And she’s right. They don’t.

So what if women were like men? What if marriage was not an end goal, but simply a choice—a choice to not settle, a choice to not search, or even the choice to forgo waiting for Mr. Right to magically appear?

What if women could save themselves and carve out a life of their own—on their own terms, and be content with that choice, or at least free from the judgment of others?

Bolick’s book, which reads more like a memoir than a manifesto on the single life, manages to deliver an honest confession about the perils of being alone. She does not gush. Instead, she tells.

She recounts childhood and puberty with a wry and self-deprecating fondness, homing in on how young girls are quickly evaluated on their looks—and marketability. Then, there is the confusing joy of hormones and high school, and the gradual transition into college, and the debauchery and free love that follows. From that, women come to a point where they can settle, push on, or wait. Does one venture out into the real world, where Solo cups of beer and parties are not always present or available? Or should we resist and go our own way?

In Spinster, readers will find a voice that is honest about her ambivalent relationship to marriage. She admits that she has had moments of anxiety about ending up alone. Spinsters are human after all!

Bolick complements her memoir with a tribute to her literary heroes, who she refers to as her “awakeners.” Maeve Brennan, a staff writer for The New Yorker, Charlotte Perkins Gillman, Edna St. Vincent Millay, Edith Wharton, and Neith Boyce, who penned a column for Vogue called “The Bachelor Girl” in 1898 —all make up this impressive roster.
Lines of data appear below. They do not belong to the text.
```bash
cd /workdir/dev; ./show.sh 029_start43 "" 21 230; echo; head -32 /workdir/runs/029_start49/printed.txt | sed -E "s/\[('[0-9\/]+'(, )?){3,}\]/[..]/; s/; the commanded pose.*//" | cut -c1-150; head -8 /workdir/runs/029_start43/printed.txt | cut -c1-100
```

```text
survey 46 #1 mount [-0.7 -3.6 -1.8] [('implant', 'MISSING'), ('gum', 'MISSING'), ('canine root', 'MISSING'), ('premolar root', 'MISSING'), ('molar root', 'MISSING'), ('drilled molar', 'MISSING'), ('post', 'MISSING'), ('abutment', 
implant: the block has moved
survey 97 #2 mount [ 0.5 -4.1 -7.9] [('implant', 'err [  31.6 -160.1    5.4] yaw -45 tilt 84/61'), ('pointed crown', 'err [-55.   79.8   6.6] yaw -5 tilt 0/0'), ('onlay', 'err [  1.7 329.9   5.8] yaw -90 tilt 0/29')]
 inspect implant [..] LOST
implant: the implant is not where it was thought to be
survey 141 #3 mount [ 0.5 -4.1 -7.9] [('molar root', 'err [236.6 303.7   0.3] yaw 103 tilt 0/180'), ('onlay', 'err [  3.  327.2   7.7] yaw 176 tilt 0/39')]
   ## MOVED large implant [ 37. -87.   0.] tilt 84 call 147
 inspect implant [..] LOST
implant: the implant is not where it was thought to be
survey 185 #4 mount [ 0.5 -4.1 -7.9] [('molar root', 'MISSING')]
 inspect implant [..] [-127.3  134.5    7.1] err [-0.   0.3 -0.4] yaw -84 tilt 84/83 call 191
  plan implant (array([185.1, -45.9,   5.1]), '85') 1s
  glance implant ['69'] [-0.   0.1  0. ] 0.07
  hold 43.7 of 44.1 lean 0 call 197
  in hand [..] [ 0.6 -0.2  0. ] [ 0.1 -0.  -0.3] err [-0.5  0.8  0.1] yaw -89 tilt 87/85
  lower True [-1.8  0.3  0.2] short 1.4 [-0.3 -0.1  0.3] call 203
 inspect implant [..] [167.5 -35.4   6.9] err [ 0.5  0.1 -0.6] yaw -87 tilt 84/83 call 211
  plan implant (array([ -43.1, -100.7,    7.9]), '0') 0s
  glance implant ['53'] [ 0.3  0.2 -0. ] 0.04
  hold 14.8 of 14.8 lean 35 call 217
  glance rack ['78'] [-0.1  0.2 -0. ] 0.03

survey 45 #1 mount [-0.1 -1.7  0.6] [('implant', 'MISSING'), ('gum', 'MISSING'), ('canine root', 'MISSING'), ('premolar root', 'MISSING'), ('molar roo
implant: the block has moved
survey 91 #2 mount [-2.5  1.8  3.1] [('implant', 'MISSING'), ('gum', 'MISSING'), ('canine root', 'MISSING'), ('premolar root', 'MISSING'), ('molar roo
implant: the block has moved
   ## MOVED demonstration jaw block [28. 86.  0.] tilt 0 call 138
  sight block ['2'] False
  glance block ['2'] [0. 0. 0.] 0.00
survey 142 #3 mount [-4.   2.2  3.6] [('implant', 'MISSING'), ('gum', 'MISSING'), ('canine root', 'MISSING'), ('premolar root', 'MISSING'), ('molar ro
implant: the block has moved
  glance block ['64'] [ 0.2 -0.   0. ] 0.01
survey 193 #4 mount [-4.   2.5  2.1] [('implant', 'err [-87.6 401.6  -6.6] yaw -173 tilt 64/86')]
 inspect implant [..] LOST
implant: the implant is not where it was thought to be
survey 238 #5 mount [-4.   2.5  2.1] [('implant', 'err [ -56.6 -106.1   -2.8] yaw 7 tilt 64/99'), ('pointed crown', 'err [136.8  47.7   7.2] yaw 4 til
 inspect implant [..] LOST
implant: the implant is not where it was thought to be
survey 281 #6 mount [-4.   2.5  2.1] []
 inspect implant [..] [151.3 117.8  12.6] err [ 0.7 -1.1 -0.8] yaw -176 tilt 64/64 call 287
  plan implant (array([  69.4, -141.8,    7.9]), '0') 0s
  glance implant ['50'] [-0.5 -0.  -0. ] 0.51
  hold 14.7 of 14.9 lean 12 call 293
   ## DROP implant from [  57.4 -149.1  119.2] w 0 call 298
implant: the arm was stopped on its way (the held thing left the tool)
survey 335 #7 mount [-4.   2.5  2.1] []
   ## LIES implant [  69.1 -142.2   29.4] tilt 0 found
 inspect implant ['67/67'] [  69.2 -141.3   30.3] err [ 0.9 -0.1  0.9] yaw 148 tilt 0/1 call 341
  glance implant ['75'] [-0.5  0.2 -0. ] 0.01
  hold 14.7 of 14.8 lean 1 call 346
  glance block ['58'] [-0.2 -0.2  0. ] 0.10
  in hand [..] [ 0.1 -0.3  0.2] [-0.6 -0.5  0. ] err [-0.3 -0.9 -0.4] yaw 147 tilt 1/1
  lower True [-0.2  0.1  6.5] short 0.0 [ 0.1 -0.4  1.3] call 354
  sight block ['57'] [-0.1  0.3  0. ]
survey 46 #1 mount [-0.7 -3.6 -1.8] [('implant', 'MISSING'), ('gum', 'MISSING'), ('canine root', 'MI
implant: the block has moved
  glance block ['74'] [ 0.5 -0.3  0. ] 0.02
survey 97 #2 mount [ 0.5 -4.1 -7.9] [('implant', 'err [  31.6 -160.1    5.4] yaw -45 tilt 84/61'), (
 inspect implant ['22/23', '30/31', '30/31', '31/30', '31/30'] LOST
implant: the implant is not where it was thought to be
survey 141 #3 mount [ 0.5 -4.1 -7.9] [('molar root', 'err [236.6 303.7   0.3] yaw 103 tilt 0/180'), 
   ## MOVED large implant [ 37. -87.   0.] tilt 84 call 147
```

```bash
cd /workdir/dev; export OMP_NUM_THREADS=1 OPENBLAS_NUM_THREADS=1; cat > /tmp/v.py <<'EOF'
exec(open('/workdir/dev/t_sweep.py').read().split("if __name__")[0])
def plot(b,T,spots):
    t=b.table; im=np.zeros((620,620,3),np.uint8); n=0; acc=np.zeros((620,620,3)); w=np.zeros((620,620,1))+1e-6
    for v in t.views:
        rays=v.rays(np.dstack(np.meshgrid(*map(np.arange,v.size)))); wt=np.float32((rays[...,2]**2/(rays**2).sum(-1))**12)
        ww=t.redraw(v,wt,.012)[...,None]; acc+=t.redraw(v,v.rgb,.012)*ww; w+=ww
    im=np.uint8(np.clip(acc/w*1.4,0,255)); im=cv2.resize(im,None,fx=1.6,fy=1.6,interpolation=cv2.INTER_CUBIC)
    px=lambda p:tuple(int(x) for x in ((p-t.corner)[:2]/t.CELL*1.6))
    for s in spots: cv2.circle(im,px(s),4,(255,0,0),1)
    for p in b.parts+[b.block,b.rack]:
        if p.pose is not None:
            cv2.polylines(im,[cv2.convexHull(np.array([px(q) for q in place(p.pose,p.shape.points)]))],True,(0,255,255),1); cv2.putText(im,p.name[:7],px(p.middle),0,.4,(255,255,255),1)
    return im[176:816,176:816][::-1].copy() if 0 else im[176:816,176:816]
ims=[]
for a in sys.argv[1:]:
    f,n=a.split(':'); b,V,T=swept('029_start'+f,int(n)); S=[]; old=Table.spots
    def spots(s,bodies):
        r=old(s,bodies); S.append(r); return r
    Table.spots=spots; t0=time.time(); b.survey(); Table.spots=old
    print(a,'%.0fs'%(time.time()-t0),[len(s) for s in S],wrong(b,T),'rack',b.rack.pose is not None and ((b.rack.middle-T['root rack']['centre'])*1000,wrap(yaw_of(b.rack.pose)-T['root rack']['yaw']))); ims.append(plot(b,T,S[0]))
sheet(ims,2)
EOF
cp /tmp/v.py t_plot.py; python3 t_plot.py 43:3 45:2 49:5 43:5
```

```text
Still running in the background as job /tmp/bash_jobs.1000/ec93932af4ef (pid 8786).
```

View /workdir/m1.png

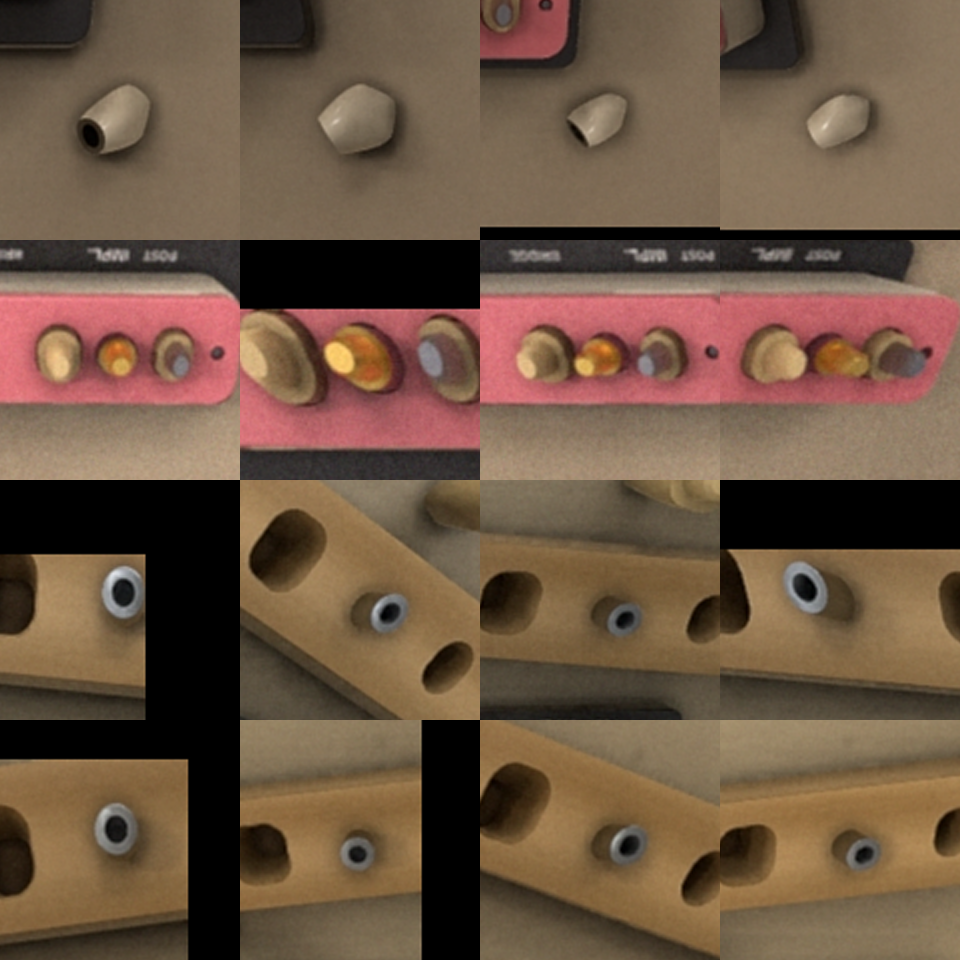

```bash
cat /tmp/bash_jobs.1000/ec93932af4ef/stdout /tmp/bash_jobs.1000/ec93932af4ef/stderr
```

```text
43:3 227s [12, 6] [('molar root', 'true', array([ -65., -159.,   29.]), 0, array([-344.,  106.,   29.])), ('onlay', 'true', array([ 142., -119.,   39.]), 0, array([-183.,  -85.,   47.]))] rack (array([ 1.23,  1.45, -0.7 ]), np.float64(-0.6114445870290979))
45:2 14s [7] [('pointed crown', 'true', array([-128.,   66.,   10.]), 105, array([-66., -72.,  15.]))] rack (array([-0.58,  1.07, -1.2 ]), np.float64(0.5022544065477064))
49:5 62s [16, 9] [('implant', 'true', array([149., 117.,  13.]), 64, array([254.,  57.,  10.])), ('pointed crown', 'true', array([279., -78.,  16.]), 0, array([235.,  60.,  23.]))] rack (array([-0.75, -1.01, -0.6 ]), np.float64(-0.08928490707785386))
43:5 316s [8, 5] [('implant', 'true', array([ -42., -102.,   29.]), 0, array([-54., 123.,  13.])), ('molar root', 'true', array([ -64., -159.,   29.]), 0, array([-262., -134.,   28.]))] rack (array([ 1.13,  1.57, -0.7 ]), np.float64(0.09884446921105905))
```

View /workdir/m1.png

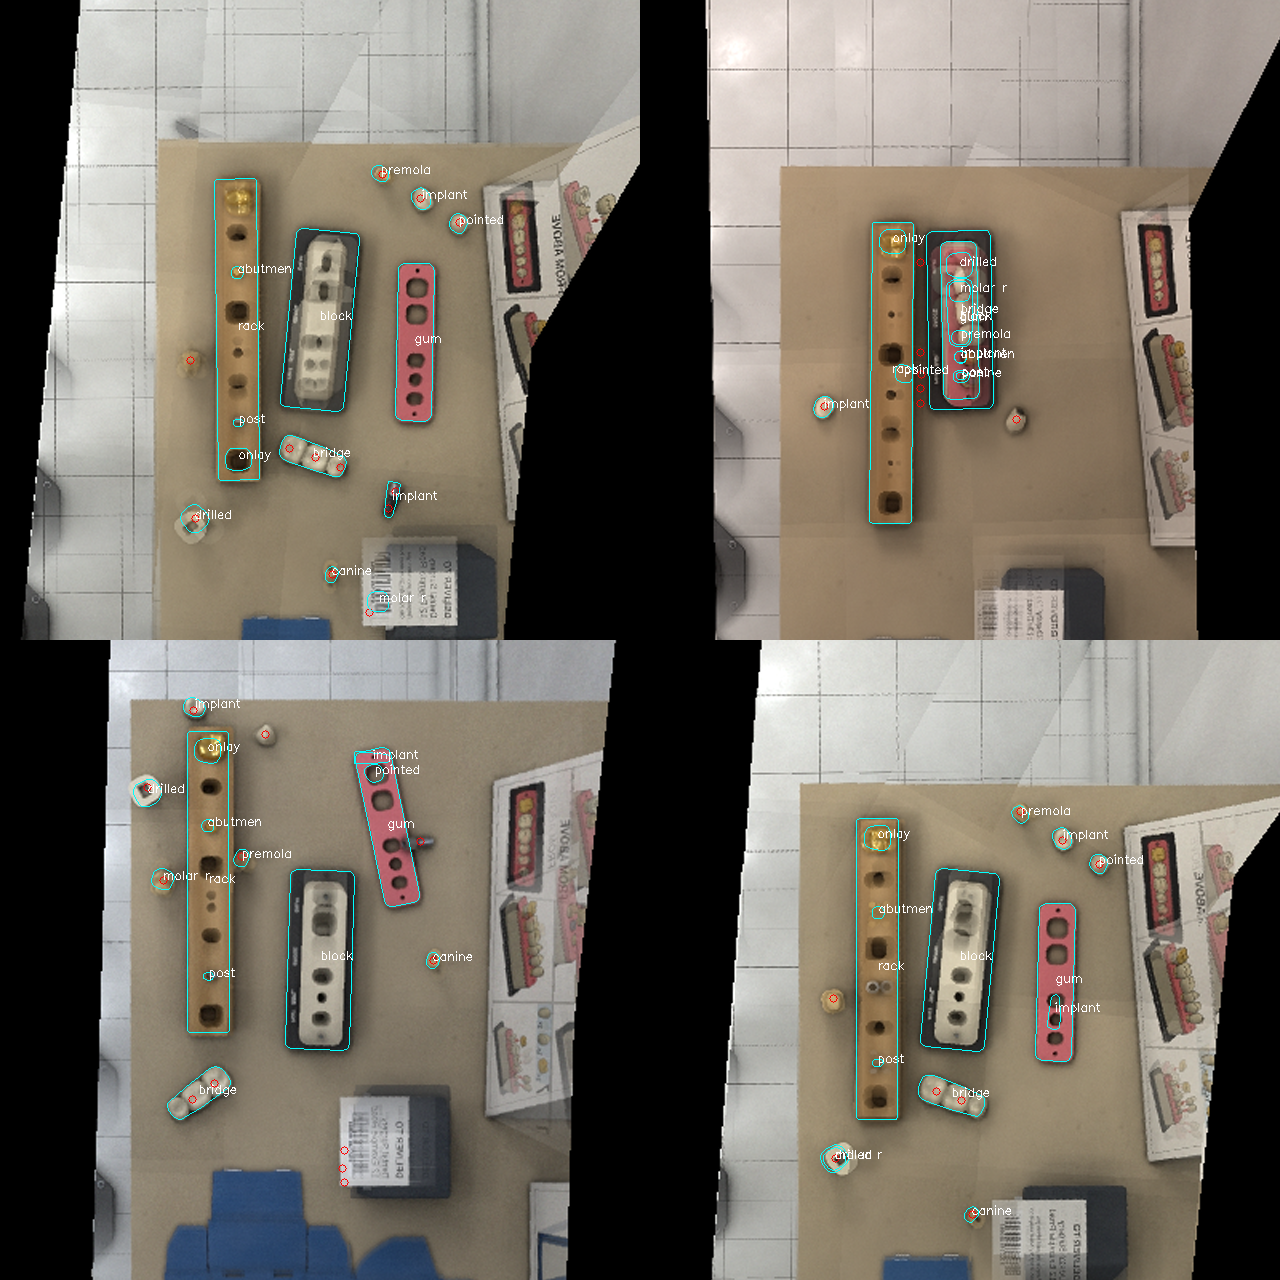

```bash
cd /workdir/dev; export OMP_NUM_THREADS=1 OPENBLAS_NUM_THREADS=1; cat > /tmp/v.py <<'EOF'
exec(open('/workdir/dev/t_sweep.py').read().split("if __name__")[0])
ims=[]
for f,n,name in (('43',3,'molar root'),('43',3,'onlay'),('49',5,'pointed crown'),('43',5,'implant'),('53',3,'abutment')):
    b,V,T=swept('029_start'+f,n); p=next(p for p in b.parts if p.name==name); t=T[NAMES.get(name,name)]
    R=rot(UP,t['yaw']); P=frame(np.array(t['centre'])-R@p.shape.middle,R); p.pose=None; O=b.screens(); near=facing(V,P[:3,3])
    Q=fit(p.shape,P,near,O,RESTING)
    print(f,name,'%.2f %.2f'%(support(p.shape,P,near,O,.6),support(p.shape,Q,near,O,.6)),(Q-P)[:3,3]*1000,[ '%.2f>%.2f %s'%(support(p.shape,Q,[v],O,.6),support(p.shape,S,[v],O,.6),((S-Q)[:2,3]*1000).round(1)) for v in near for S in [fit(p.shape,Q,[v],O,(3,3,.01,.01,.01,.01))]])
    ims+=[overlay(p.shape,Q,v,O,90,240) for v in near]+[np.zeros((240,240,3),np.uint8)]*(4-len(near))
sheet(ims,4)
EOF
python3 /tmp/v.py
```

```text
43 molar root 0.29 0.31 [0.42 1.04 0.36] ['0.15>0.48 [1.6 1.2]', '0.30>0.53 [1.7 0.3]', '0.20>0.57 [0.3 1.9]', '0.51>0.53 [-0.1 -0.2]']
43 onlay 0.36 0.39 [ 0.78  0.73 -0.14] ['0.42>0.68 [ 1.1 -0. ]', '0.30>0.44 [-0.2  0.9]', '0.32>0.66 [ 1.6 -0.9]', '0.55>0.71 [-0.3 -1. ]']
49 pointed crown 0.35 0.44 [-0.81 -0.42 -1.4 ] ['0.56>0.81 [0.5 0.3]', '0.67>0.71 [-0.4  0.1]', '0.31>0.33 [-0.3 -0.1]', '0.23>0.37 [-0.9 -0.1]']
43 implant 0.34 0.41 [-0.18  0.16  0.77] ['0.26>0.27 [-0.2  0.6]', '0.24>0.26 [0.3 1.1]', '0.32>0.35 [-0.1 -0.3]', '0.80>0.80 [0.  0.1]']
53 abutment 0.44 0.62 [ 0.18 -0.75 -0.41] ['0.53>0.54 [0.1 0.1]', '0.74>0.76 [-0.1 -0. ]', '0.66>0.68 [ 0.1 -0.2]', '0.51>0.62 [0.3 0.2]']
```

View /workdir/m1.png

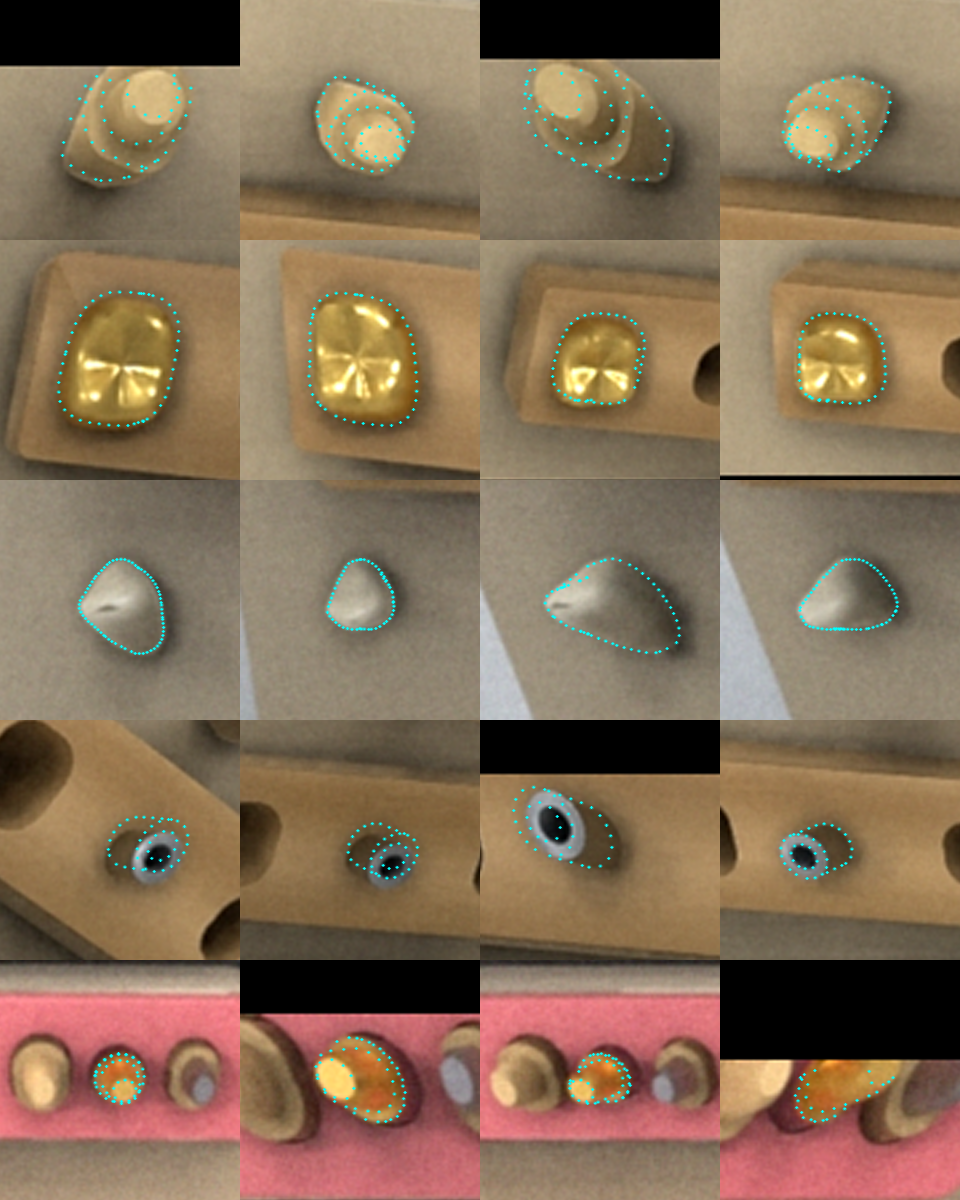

Although the passages about her literary influences—the women who made her look outside of herself and question the status quo—are enjoyable (everyone likes to know where a certain writer gets his or her influence), the best passages are her own recollections, where her voice comes through— a voice that is sure and, yes, feminine.

For Bolick, spinster-hood is a choice, not an inevitability.

Nor does it start to loom until one actually becomes an adult, which she claims is not until you’re 40.

And, if you’re 40 and unmarried? Have you missed your “chance”?

Not for Bolick. She threw a party, celebrating her independence. Before her 40th birthday, she had written her 2011 claim-to-fame article, “All the Single Ladies,” in The Atlantic. The article caused a firestorm of debate about whether women were truly content to be alone, leaving behind the traditional roles of wife and mother, to become contented spinsters. And it led to a book deal for Bolick.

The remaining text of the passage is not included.